I recently had the chance to watch Alfred Hitchcock’s movie “The Birds” again. One of his creepiest. You remember, of course, that the film is all about what happens when our feathered friends, the birds, decide to swarm and gang up on the human race. I used to enjoy the film, but nowadays I find that it gives me the colly-wobbles. That’s because of my own experience with swarms of things when I came to Thailand as an ESL teacher . . .
I am not normally squeamish when it comes to insects, as long as they keep a respectful distance from me. My philosophy with all creatures is, you stay away from me and I’ll stay away from you. Bugs have their own lives to live and as long as they don’t do it in my bed or on my food I say live and let live. I’m not going out of my way to swat ‘em or spray ‘em. They usually extend me the same courtesy.
But this doesn’t hold true when it comes to flying termites.
The flying termites in Thailand do not swarm in the same manner as the more familiar flying ants that I knew as a child back in the USA. In the States, of a summer eve, you might see a dozen or so flying ants fluttering around a street lamp, vainly looking for a place to land and mate. They were no more of a nuisance than a summer sun shower.
But the swarming of flying termites in Thailand is more like a Biblical happening. I spent my first several years in Thailand in areas that did not have flying termites, so I never heard about them. Then, when I moved on down to Ban Phe, on the Gulf Coast . . . BAM! They exploded on me one rainy evening.

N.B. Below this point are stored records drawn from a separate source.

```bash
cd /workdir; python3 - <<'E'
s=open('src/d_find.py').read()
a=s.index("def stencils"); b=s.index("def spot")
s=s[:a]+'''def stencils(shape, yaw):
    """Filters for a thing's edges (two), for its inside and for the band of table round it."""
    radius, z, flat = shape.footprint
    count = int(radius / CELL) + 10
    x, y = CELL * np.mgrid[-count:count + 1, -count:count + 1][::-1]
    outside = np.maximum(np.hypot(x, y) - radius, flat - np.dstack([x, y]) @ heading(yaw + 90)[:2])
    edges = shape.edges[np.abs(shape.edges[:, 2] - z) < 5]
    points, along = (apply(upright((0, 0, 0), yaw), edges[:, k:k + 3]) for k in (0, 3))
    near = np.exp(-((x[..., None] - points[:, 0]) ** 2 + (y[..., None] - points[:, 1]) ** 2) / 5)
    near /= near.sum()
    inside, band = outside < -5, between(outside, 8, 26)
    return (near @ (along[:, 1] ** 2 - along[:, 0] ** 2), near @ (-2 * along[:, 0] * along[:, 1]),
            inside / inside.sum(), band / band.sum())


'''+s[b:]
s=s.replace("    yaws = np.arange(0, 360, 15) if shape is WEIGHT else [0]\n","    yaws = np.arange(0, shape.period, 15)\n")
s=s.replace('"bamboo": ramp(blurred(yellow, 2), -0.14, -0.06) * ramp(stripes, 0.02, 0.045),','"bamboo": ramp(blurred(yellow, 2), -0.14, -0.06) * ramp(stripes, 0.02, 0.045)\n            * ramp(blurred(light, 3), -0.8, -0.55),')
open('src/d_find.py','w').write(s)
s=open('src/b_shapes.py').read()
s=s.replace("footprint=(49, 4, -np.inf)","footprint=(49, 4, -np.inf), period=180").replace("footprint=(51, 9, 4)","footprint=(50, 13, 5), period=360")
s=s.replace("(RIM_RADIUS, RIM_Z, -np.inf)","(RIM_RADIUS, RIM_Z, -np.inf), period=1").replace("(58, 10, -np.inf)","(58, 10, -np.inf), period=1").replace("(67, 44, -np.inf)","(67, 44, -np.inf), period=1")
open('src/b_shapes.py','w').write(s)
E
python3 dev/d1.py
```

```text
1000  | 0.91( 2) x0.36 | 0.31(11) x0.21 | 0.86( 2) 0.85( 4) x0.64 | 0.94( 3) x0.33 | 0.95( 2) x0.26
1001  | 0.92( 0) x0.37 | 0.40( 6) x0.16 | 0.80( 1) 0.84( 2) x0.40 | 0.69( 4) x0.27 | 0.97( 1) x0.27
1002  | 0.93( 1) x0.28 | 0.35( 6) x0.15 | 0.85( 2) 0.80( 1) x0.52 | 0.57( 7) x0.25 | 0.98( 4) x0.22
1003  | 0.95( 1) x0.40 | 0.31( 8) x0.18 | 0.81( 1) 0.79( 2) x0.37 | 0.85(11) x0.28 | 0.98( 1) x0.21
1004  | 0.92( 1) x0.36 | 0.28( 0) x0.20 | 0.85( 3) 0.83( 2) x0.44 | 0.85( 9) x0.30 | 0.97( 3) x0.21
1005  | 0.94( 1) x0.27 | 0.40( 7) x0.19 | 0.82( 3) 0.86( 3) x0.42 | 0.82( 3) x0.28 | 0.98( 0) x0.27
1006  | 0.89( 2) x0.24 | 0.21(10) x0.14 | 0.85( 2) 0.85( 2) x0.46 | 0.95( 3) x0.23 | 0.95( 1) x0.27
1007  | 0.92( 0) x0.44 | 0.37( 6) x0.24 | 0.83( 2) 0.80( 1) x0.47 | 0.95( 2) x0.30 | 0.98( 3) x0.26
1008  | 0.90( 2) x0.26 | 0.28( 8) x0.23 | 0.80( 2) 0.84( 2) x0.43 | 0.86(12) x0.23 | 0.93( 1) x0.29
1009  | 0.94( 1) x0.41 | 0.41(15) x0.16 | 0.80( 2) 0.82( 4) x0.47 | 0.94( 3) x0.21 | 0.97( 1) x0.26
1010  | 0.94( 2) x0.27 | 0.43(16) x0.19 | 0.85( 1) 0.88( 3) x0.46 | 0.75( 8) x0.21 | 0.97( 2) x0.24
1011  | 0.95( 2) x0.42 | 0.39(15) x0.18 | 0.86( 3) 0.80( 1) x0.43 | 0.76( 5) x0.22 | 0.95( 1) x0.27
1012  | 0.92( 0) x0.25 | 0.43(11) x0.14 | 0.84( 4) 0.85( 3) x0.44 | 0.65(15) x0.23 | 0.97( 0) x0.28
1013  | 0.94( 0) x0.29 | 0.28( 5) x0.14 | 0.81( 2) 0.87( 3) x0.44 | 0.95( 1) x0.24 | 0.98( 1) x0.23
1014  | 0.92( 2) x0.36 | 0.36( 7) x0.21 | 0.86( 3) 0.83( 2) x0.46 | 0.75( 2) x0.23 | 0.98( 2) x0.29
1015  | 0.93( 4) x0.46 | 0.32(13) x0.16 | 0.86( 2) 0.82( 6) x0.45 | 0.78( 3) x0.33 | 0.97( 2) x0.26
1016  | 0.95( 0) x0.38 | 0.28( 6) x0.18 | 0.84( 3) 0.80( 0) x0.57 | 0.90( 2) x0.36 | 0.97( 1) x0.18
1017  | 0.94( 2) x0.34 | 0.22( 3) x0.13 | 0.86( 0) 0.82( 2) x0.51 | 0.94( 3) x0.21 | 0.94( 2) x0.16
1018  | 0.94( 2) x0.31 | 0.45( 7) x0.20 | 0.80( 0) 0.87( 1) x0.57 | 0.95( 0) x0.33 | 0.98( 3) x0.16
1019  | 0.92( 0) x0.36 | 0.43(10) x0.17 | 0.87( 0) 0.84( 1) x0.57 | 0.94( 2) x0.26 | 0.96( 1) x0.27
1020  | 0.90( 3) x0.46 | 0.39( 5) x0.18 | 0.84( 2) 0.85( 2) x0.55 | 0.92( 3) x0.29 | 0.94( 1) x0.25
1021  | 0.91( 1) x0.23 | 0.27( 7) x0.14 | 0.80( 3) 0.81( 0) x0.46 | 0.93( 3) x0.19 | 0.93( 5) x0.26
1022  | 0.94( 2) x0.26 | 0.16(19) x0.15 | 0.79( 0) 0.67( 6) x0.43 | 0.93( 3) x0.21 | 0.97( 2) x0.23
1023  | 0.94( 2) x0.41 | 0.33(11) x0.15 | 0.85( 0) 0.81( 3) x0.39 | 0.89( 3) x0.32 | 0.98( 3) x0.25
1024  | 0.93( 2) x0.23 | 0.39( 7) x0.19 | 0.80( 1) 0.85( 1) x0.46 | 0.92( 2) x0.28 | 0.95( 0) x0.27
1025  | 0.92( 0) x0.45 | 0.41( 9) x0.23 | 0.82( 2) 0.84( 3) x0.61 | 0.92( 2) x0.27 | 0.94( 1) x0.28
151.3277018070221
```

An early evening storm had moved in from Koh Samet, drumming on the dry thatch of the roof where I was eating dinner, sounding like tiny firecrackers. Like all good meals in Thailand, this was a leisurely one. I had ordered crab fried rice, and while waiting for it had gone across the street for some grilled chicken thighs from a cart. My mango smoothie had some rather large ice chips in it still, so I asked the proprietor, a young women with two mewling brats hanging on to her sarong, to stick it back in the blender for a bit longer, which she willingly did while abusing her infants, threatening to tie bricks around their necks and throw them into the ocean. I like crab fried rice the way Thais make it, because it’s like watermelon; you take a big bite and then instead of spitting out seeds, you spit out bits of crab shell. I was dining al fresco, under a canopy of thatch, so I could spit out into the dust to my hearts’ content. All in all, I spent probably 3 hours at that little café, waiting for the rain to end and the street-side sewers to subside.
As I strolled back to my room I noticed the usual gang of bugs circling the street lights, or so I thought. There are always bugs flitting about in Thailand, whether in the midday sun or the evening murk. I’d grown used to being hit in the head by an errant flying cockchafer from time to time, so I had no foreboding of what lay ahead.
Flying critters seemed rather thicker than usual around the front door of the place where I roomed, but I was unprepared for the horror that lurked in my bedroom – for I had unwisely left my light on, and the flying termites are great lovers of light, seeking it out with suicidal determination for their mating rituals.
My bed was covered with a pulsating blanket of them, writhing and shedding their wings, to become mindless little slugs crawling about my most cherished private space.
I sprang to the bed, ripped the coverlet off, and vigorously shook it outside on my balcony. Bad mistake, because in going out to my balcony I had to turn the balcony light on. This attracted a million more flying termites, which began landing on me and invading my bedroom by the thousands.
With a wild shriek I raced back inside and shut the balcony door. The flying termites were doing tangoes down my backside and the rumba in my hair. They did not bite or pinch, but their slow crawling on my body was exquisitely nauseating. They were all over the floor, and I began to slip as I squashed them by the hundreds, inadvertently making a gooey flying termite paste.
I retreated from my room, a gibbering wreck, and sought out the proprietor. He merely smiled and said, yup, those flying termites come out pretty thick this time of year after a good rain. They’ll be gone in a few hours, he assured me. Then, in the morning, he’d send the maid upstairs to my room to vacuum up all the dead, brown corpses.
I gave myself one last shake, like a wet dog, and settled into a leather chair in the darkened lobby – they knew enough to shut off the lights to keep the flying termites to a minimum. I slept in that chair that night, with no regrets – only an occasional flying termite blundering down on me from the ceiling.
The next day my room was spic and span, as if there had never been any creeping horror there the previous night. The proprietor cheerfully informed me that for the next two months, every time it rained, we’d get a new swarm.
Believe me, I never left my bedroom light on again when I was out.
And if Stephen King reads this, I’ve got first dibs on the story rights!